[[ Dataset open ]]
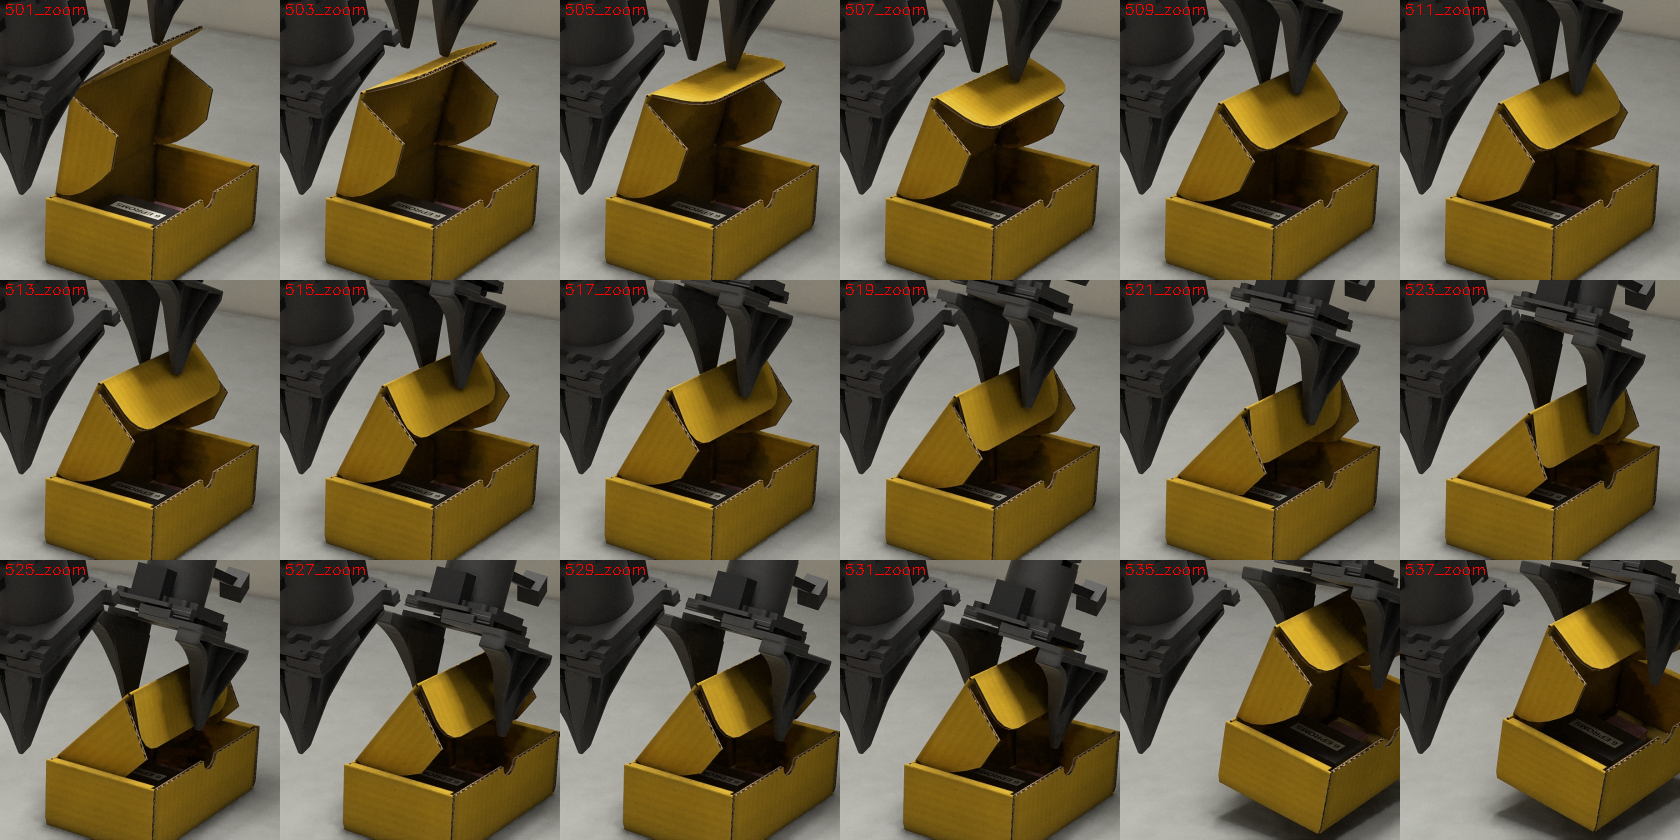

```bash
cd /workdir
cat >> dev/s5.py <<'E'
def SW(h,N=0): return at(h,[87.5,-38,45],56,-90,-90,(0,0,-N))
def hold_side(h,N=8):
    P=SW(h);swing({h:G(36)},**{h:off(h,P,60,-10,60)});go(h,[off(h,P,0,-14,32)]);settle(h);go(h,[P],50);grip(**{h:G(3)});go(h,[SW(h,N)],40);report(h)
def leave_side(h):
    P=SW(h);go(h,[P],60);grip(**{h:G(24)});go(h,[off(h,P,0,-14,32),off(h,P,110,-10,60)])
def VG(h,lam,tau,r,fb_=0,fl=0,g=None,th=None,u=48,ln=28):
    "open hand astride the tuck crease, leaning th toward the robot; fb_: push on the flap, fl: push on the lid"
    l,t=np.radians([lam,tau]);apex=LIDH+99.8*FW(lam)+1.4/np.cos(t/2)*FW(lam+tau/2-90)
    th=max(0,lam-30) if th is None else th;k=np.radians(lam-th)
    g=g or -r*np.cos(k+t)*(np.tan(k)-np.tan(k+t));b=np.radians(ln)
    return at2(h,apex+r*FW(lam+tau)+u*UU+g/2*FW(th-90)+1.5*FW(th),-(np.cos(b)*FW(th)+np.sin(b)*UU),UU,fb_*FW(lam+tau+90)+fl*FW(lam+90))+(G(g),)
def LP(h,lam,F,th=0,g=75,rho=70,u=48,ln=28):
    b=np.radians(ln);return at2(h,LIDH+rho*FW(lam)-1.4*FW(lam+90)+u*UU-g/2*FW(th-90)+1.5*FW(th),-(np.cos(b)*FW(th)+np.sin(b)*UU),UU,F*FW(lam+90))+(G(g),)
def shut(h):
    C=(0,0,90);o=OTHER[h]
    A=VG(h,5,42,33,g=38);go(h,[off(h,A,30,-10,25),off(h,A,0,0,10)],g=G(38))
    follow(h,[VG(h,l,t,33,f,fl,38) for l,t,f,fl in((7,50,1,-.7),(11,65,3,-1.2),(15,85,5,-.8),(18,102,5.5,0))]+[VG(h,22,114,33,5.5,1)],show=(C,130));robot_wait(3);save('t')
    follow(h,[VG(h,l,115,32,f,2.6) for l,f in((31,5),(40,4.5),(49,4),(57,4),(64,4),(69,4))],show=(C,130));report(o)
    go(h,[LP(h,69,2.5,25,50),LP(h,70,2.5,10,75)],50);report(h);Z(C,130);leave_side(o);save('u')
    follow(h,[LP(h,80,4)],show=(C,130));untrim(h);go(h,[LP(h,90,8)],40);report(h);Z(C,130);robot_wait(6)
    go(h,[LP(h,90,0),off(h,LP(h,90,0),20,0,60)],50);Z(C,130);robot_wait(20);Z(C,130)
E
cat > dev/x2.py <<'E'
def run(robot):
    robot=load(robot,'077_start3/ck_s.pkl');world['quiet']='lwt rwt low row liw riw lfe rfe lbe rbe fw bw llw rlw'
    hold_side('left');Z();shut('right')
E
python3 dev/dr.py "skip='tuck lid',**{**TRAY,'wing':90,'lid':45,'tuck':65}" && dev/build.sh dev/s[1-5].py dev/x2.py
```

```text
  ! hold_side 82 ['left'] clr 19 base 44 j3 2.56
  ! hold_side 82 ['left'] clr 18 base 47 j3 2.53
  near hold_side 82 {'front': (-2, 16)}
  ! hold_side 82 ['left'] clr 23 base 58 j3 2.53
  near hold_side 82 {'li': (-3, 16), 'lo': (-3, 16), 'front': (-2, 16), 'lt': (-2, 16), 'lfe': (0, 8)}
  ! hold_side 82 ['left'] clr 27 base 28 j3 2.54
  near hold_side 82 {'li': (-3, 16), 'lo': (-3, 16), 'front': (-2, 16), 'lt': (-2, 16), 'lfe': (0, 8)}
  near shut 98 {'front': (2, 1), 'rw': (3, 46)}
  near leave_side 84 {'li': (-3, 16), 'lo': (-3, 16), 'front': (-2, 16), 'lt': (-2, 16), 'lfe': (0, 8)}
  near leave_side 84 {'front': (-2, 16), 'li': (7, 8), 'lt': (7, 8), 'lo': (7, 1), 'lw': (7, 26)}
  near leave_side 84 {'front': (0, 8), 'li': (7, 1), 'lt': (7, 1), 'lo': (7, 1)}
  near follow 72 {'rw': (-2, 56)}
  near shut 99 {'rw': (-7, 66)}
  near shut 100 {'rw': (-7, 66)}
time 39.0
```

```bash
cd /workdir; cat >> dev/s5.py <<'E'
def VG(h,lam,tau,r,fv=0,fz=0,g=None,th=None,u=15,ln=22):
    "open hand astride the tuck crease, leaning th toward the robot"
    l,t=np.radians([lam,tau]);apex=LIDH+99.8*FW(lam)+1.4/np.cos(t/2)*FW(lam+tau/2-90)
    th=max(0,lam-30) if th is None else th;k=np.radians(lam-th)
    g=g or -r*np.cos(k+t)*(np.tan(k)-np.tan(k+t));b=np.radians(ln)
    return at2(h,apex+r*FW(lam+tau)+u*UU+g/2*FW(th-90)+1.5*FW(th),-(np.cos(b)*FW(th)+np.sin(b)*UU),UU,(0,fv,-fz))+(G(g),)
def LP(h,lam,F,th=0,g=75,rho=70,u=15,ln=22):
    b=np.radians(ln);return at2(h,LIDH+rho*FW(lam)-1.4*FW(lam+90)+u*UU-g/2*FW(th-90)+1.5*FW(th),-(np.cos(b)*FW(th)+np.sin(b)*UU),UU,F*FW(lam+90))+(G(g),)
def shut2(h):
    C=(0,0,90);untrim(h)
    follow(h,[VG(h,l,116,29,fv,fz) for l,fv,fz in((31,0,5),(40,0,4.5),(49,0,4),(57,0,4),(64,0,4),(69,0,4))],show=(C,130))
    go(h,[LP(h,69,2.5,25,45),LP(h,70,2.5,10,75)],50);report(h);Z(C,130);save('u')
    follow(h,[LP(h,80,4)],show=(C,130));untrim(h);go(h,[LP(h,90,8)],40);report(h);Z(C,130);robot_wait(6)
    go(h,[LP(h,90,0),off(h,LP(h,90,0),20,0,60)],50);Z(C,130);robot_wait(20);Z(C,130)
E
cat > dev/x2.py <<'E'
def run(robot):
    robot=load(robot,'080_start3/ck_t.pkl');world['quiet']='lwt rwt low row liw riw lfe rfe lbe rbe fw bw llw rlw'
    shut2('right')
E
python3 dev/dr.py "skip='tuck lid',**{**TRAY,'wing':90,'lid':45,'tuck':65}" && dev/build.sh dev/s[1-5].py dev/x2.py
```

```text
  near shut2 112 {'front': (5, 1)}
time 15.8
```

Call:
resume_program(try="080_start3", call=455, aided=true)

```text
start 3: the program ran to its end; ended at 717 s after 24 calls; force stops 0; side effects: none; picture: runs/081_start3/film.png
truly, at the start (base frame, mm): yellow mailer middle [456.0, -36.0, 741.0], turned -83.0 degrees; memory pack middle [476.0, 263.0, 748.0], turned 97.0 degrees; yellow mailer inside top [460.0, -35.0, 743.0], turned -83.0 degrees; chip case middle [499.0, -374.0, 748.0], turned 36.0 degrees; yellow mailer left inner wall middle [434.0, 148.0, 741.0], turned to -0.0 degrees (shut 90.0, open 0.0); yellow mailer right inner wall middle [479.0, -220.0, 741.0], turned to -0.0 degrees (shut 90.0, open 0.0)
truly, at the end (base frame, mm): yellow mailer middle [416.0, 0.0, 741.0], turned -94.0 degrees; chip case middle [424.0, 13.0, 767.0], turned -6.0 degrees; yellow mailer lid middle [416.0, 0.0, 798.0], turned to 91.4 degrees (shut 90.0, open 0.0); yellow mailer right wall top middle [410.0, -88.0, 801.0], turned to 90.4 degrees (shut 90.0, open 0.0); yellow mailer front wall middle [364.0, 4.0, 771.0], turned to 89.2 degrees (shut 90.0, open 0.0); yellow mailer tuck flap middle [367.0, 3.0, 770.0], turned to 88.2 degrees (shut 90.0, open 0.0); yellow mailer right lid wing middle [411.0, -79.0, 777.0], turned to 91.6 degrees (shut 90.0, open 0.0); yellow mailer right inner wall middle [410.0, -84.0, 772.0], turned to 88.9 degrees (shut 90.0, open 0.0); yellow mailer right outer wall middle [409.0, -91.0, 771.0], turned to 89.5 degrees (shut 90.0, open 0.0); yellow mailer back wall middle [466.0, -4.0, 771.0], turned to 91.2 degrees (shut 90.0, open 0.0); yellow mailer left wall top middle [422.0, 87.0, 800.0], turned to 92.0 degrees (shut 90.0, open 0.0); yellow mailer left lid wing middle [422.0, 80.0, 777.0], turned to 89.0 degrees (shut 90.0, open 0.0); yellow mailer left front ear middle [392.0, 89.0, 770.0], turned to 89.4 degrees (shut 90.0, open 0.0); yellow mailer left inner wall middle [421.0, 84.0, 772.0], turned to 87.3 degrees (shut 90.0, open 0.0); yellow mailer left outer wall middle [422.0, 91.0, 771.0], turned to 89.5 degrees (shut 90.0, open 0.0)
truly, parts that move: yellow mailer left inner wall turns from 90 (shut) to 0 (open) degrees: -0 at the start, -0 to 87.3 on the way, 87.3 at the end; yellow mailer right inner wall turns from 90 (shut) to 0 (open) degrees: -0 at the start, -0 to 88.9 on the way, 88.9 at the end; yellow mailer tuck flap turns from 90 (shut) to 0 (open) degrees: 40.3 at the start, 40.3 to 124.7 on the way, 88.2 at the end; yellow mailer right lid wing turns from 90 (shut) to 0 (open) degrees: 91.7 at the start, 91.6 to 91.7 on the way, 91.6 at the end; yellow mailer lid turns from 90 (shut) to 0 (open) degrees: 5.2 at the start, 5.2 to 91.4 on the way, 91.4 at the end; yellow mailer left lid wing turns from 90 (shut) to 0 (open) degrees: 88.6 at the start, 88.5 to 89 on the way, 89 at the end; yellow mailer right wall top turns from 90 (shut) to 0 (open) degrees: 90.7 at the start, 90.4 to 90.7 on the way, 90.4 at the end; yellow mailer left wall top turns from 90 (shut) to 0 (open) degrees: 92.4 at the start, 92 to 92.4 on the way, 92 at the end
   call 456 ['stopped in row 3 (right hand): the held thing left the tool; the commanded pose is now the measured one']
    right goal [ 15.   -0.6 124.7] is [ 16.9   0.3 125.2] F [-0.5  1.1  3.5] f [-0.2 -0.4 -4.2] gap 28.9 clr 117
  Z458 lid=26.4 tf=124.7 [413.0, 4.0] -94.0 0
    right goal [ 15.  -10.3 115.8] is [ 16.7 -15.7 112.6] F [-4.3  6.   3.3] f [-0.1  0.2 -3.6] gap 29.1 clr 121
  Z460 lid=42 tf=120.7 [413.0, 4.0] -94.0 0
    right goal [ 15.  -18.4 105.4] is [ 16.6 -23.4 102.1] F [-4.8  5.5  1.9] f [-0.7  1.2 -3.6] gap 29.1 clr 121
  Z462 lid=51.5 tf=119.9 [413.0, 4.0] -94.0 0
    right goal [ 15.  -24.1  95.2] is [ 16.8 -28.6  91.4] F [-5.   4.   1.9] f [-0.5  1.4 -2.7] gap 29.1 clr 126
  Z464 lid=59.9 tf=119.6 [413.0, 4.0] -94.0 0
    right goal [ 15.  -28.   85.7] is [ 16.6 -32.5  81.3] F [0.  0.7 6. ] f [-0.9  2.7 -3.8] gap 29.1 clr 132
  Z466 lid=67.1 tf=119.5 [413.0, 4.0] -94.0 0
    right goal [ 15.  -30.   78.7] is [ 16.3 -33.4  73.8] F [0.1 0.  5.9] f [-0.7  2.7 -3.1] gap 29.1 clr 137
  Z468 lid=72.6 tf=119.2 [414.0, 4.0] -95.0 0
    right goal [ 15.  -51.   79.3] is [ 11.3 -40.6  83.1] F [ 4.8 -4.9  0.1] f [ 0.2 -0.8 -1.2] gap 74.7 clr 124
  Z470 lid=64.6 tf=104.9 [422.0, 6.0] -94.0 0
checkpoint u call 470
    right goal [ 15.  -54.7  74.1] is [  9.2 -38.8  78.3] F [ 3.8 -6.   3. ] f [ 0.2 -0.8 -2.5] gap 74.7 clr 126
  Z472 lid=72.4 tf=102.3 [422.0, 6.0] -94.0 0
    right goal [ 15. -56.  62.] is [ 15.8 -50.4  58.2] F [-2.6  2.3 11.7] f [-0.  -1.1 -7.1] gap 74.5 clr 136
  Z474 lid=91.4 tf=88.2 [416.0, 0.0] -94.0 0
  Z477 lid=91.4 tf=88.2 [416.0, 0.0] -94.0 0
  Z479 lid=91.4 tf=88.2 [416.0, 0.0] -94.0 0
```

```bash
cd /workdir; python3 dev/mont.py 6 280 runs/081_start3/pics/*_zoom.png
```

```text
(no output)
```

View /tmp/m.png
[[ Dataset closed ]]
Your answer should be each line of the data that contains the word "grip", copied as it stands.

    P=SW(h);swing({h:G(36)},**{h:off(h,P,60,-10,60)});go(h,[off(h,P,0,-14,32)]);settle(h);go(h,[P],50);grip(**{h:G(3)});go(h,[SW(h,N)],40);report(h)
    P=SW(h);go(h,[P],60);grip(**{h:G(24)});go(h,[off(h,P,0,-14,32),off(h,P,110,-10,60)])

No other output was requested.